The USAID-funded Feed the Future Mozambique Resilient Agricultural Markets Activity – Beira Corridor (RAMA-BC), implemented by Venture37, conducted a gender assessment and several ad hoc gender assessments, which consisted of project staff making observations related to gender and sharing those observations with their project leadership to take action. The initial gender assessment revealed that women’s savings groups were hesitant to take out loans or invest in materials for business development because of the community-oriented culture in rural Mozambique. Based on this, the project decided to focus on supporting women to make low-cost investments that people were already participating in, such as trading, making bread or cakes, raising livestock or diversifying crops.

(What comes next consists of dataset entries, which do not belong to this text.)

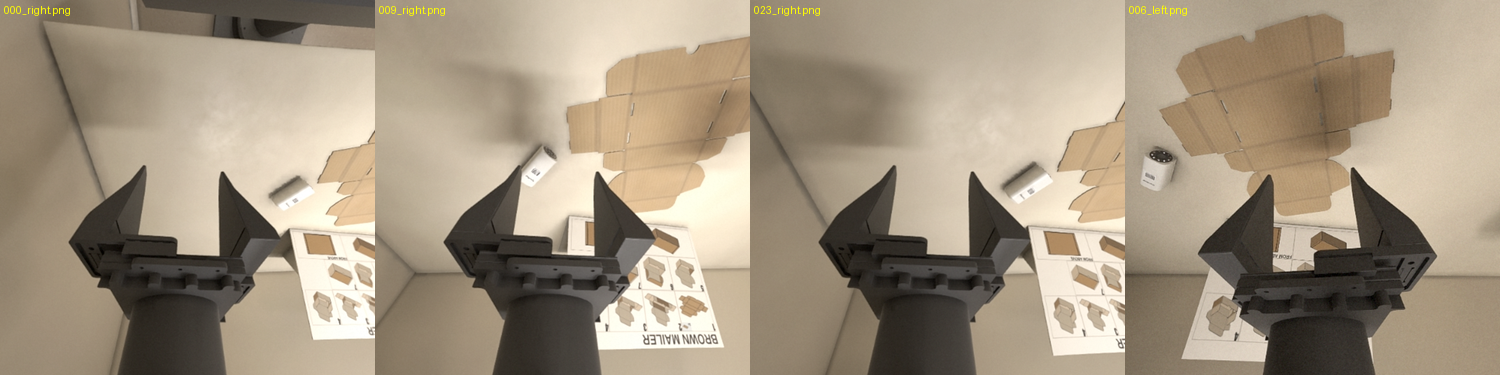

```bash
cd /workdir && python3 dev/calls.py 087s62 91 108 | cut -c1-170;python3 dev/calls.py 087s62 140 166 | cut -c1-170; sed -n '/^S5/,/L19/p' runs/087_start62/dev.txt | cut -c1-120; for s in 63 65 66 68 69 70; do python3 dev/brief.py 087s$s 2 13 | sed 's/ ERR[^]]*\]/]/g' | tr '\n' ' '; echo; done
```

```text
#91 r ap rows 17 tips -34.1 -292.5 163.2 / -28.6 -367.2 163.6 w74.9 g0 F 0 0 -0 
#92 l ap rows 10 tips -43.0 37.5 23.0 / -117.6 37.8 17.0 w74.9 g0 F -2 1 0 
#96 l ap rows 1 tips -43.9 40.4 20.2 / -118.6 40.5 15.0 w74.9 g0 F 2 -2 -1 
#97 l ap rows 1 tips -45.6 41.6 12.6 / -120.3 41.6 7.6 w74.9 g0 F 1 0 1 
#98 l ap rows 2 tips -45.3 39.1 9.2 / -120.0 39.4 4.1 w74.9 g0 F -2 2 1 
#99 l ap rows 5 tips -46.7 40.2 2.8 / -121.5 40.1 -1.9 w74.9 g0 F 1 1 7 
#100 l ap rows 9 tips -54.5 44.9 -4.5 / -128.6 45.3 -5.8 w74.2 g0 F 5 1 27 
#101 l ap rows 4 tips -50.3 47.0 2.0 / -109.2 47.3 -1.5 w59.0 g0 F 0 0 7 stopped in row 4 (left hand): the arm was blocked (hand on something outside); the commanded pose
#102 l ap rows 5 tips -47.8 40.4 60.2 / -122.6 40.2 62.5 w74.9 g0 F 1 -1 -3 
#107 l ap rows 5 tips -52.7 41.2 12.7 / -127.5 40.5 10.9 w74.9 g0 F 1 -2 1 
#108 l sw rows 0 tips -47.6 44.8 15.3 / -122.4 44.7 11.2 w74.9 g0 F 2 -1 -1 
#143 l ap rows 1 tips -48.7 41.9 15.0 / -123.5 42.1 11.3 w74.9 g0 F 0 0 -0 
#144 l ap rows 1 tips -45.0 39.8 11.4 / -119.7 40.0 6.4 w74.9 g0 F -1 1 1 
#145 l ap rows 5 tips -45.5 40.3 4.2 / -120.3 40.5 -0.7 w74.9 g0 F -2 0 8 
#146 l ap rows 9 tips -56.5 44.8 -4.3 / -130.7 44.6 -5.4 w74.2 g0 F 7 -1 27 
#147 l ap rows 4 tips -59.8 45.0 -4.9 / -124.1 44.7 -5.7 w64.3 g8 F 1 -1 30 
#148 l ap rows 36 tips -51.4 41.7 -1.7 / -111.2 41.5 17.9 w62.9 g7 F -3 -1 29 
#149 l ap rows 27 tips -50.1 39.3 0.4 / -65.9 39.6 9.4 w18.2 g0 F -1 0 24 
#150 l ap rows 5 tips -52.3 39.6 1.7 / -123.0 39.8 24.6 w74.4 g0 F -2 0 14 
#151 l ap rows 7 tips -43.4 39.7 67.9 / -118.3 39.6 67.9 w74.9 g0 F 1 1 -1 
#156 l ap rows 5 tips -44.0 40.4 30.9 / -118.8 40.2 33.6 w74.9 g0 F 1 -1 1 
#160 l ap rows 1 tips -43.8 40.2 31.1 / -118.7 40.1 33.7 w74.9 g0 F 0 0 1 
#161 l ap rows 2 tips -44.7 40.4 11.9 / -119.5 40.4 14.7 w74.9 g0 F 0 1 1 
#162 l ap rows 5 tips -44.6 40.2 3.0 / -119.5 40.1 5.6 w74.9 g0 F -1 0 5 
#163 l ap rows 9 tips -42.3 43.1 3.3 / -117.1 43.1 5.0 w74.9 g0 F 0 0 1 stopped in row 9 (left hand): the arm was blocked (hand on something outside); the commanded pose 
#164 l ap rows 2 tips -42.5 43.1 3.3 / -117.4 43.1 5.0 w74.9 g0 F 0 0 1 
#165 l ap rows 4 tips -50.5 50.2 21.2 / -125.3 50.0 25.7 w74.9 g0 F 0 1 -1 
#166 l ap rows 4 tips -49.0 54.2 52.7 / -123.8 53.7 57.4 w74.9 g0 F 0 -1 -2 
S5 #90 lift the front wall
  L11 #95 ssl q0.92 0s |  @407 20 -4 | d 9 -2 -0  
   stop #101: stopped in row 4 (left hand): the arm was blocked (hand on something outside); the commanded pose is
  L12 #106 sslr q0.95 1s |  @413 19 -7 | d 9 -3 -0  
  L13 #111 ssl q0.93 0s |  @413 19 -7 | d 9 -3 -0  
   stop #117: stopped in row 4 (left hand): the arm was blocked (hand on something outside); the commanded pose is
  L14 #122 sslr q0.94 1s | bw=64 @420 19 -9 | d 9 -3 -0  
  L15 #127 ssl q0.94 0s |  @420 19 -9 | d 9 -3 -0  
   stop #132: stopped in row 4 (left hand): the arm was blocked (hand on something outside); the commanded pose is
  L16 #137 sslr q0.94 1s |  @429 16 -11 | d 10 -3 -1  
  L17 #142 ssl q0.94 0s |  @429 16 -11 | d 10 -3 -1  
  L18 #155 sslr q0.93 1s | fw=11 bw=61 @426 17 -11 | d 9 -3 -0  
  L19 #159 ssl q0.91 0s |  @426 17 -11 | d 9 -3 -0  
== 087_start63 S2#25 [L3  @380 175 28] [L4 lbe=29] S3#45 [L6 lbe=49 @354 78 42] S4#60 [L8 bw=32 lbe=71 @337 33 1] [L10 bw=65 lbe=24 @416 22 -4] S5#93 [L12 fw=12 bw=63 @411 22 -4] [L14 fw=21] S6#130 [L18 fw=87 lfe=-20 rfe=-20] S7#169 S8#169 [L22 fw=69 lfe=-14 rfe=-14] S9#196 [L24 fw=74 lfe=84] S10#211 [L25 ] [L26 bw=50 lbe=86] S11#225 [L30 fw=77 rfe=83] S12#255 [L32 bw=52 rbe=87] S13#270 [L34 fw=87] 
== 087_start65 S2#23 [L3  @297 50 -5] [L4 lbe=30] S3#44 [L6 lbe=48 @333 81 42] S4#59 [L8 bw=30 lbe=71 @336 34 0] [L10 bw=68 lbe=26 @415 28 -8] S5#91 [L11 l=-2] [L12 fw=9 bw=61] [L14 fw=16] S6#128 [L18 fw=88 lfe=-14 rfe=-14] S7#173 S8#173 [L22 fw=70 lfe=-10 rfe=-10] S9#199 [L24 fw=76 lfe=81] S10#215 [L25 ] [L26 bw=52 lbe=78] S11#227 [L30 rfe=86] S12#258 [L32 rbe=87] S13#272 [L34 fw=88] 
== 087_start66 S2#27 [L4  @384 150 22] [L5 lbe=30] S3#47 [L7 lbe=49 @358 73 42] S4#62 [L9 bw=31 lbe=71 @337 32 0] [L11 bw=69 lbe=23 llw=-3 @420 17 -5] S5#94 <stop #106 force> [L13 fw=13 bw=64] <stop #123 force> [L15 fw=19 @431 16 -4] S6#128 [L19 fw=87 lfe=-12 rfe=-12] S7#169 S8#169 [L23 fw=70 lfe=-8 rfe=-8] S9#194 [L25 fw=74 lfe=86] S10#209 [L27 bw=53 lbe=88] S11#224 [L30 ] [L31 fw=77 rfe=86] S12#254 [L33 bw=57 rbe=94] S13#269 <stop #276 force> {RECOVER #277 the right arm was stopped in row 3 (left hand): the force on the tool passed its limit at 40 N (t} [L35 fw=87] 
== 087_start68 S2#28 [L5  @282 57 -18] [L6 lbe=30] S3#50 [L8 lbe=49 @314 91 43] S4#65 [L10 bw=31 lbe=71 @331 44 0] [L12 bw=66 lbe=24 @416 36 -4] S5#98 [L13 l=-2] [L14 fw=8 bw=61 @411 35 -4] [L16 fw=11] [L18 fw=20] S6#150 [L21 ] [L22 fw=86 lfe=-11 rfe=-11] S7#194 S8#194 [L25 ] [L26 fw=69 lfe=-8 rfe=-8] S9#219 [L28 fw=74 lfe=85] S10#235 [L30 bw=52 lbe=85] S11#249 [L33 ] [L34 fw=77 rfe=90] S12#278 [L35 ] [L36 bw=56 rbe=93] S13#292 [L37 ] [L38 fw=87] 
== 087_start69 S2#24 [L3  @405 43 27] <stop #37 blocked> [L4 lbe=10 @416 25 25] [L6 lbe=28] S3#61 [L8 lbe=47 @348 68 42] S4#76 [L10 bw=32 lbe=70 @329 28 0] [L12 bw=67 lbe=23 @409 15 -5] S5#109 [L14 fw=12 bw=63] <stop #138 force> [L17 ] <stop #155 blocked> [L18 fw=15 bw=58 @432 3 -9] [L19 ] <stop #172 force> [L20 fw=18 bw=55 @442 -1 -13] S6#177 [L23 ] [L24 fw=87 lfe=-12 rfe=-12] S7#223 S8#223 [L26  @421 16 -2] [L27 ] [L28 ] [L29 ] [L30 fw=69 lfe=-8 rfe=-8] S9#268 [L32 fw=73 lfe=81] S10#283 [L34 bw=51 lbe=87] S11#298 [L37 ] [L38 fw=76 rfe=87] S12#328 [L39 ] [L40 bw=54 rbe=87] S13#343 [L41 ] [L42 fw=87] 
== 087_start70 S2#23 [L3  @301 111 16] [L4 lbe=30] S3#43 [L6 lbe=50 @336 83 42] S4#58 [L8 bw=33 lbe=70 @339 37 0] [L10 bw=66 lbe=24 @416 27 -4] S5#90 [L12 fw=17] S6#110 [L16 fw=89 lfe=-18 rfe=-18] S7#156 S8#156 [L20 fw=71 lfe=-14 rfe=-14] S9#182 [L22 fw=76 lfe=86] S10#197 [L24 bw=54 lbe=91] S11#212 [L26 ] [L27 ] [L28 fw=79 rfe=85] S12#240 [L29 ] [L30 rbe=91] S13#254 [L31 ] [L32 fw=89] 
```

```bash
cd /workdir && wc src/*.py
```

RAMA-BC also has Model Family Farms in which local farming families demonstrate improved techniques on their lands and host regular field days for their neighbors. These families were invited to take a fresh look at gender. Based on the initial gender assessment, the project decided to specifically incorporate gender transformation training into the Model Family Farms. The training focused on differentiating the issue of biological sex (determined at birth) and traditional gender roles, and how these cultural norms disadvantage women. Issues like gender-based violence were also tackled through drama and radio testimony, as being unacceptable in theory but widespread in practice.
As part of its sustainability curriculum and its partnership with RAMA, in 2017 UniZambeze, an agricultural university in Mozambique launched a new program that gives students like a hands-on learning opportunity to practice improved farming practices on-campus demonstration plots. (Photo Credit: Ashley Peterson)
Still, full gender assessments aren’t the only ways to gather data and make gender-focused adjustments. Program staff saw farmers were adopting the new crops like pigeon pea and lablab as cover crops, with the goal of improving the soil and increasing nutrition for families. However, women said that they didn’t know how to cook pigeon pea and lablab, so their families weren’t consuming them. In response, RAMA-BC staff held cooking demonstrations with groups of women to show how to prepare the beans, including the lablab leaves as a vegetable, and the women had the opportunity to share ideas about preparing nutritious meals for their families. There also isn’t a strong market yet for dry pigeon pea and lab-lab beans, so the project taught women that these beans can be processed to make the popular fast-food fried bean fritters, called badjias, and sell as a value-added product. A cookbook with local recipes and a basic guide to balanced nutrition with available foods was also produced, as was a gender manual with practical exercises to challenge prevailing attitudes.
A female farmer who is learning about conservation agricultural practices in her community through the Resilient Agricultural Market Activities Beira Corridor USAID-funded Feed the Future project. (Photo Credit: Bobby Neptune)
Thinking about gender critically, integrating the collection of intentional gender data at the beginning of a project and reacting those insights can increase program impact and ensure that gender equity is not simply a goal but a well charted-out path.
Danielle Niedermaier is the Senior Manager for Monitoring, Evaluation & Learning at Land O’Lakes Venture37.